Time Evolution of trace gasses, aerosols, and their optical properties in wildfire plumes sampled during the BBOP field campaign

Description

During the first phase of the Biomass Burn Operational Period (BBOP) field campaign, conducted in the Pacific Northwest, the DOE G-1 aircraft was used to follow the time evolution of wildfire smoke from near the point of emission to locations several hours downwind. In nine flights we made repeated transects of wildfire plumes at varying downwind distances and could thereby follow the plume’s time evolution. We observed an active photochemistry: rapid depletion of NOx and O3 concentrations up to 170 ppb.
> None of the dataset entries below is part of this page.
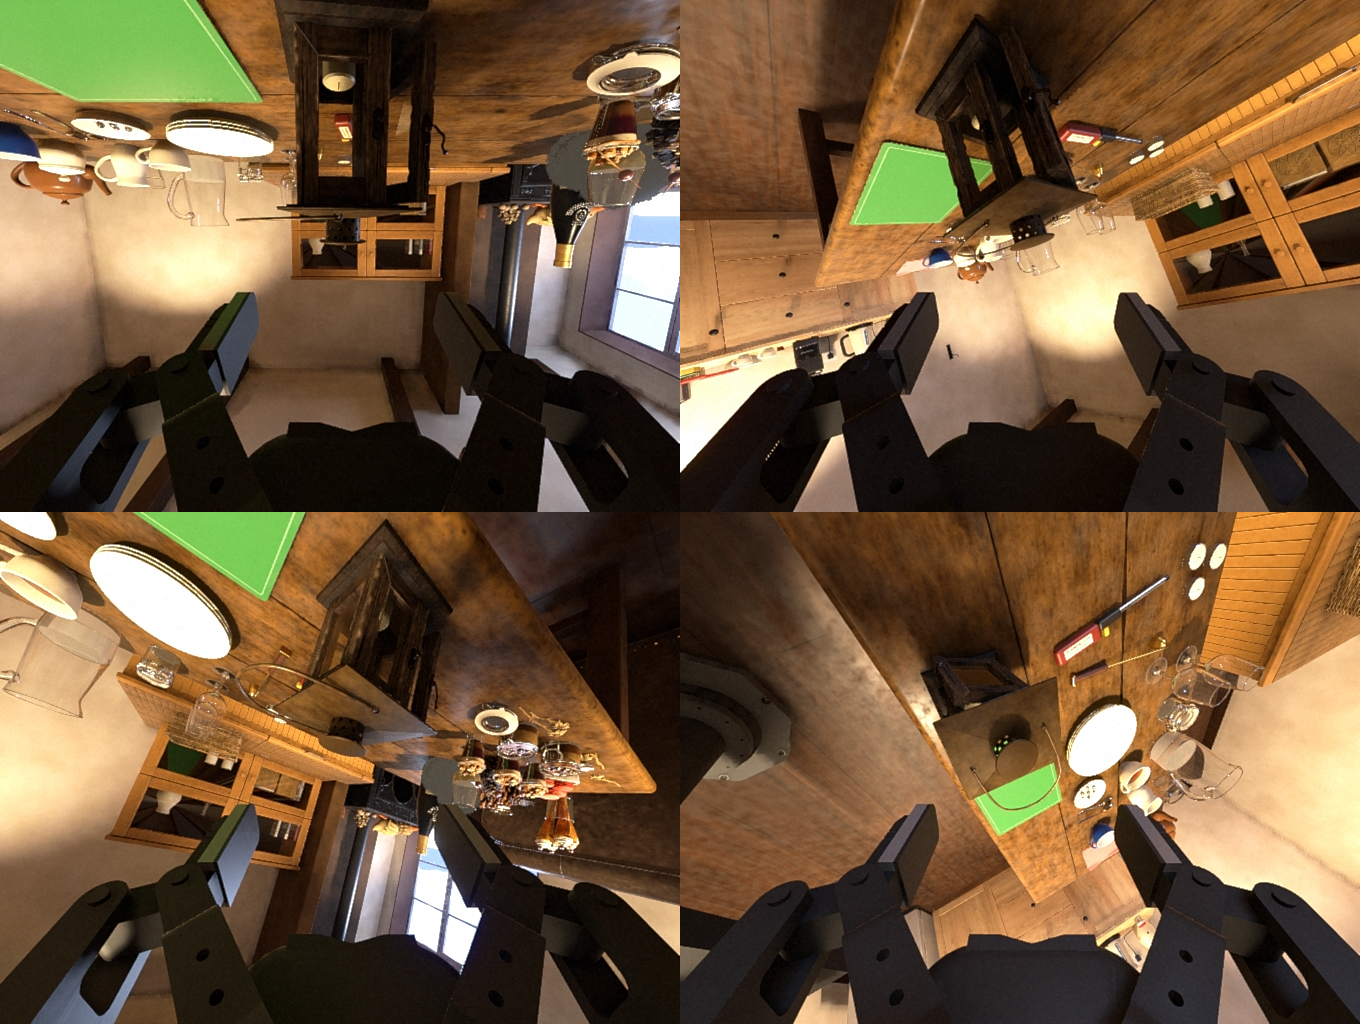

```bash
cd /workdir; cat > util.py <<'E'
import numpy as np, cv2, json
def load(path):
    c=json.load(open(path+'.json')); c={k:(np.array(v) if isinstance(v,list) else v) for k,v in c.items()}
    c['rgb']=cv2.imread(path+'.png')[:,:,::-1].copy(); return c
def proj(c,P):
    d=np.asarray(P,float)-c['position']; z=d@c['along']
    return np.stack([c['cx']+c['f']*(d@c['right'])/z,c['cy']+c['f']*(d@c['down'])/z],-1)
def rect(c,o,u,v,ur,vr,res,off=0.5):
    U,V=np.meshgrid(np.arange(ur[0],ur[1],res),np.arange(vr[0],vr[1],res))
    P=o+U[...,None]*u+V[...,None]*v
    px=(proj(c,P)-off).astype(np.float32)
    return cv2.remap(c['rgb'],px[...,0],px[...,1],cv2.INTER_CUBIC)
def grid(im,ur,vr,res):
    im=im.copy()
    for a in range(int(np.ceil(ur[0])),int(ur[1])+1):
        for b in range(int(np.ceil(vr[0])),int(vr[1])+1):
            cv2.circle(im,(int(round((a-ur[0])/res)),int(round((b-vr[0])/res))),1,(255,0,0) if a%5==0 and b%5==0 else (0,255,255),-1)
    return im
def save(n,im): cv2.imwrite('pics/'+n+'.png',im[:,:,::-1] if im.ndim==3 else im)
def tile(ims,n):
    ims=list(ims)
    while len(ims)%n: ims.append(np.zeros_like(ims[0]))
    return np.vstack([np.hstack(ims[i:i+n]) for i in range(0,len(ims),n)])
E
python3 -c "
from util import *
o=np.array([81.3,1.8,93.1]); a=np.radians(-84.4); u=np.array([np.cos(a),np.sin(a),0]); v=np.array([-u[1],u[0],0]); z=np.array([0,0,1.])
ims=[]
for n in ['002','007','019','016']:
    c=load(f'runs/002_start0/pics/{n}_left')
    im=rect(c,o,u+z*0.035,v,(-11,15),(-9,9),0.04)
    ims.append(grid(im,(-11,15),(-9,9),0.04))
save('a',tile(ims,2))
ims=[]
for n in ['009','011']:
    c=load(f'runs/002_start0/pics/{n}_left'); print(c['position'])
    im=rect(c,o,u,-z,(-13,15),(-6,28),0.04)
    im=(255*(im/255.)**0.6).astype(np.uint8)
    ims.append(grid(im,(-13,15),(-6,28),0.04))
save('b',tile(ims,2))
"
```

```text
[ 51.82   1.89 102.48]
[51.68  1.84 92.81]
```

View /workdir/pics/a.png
The peak concentration of biomass burning aerosols was 16,000 μg/m3. On average there was little change in dilution-normalized aerosol concentration during 2 – 4 hours of pseudo-Lagrangian sampling. This consistency seemingly hides a dynamic system in which primary aerosols are evaporating and secondary condensing. Particle size increases with downwind distance causing the particles to be more efficient scatters. Aerosol light scattering increases by up to a factor of two even though aerosol mass is nearly constant. Near-fire aerosol had a single scatter albedo (SSA) of 0.8 – 0.85. After 1 – 3 hours of aging, SSAs were typically 0.9 and above. For average surface and atmospheric conditions, the observed increases in SSA change plumes from having a small warming effect due to light absorption, to a cooling effect due to the scattering of sunlight upwards, back to space.